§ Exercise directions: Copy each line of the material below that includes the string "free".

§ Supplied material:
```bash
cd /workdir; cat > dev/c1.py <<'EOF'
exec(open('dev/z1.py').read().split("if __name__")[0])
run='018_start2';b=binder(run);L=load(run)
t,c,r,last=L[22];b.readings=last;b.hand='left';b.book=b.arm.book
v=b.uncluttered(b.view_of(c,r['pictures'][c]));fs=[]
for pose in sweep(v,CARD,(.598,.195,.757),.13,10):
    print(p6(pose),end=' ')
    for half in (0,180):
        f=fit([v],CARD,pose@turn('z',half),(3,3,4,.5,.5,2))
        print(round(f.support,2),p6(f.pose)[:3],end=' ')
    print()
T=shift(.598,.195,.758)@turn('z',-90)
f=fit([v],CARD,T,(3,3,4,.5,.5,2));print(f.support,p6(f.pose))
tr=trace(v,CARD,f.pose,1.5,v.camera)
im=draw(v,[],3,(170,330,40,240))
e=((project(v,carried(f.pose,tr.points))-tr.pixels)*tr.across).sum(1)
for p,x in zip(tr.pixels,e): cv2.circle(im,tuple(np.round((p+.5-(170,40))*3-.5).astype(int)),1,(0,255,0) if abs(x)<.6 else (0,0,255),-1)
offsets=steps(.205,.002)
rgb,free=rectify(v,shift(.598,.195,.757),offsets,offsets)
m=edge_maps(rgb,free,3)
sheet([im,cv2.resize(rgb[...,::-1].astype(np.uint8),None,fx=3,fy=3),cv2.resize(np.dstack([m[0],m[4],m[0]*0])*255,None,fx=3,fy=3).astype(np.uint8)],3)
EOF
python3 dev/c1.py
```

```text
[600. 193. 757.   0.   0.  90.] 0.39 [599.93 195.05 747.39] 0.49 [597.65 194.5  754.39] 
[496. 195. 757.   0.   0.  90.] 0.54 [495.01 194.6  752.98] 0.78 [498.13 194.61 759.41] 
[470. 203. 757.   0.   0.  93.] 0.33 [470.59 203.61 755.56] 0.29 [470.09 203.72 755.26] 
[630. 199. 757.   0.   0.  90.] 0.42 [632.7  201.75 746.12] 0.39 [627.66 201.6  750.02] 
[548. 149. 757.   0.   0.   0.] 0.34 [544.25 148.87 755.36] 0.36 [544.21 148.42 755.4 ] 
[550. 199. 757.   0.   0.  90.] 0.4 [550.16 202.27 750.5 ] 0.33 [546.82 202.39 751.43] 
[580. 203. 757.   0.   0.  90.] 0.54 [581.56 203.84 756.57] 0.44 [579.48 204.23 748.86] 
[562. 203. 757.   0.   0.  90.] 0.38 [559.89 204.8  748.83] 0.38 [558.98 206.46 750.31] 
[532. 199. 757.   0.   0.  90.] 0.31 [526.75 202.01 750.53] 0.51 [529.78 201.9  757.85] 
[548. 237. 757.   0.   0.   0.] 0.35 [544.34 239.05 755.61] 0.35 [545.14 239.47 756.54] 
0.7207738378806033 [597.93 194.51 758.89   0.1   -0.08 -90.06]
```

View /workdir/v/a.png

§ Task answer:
rgb,free=rectify(v,shift(.598,.195,.757),offsets,offsets)
m=edge_maps(rgb,free,3)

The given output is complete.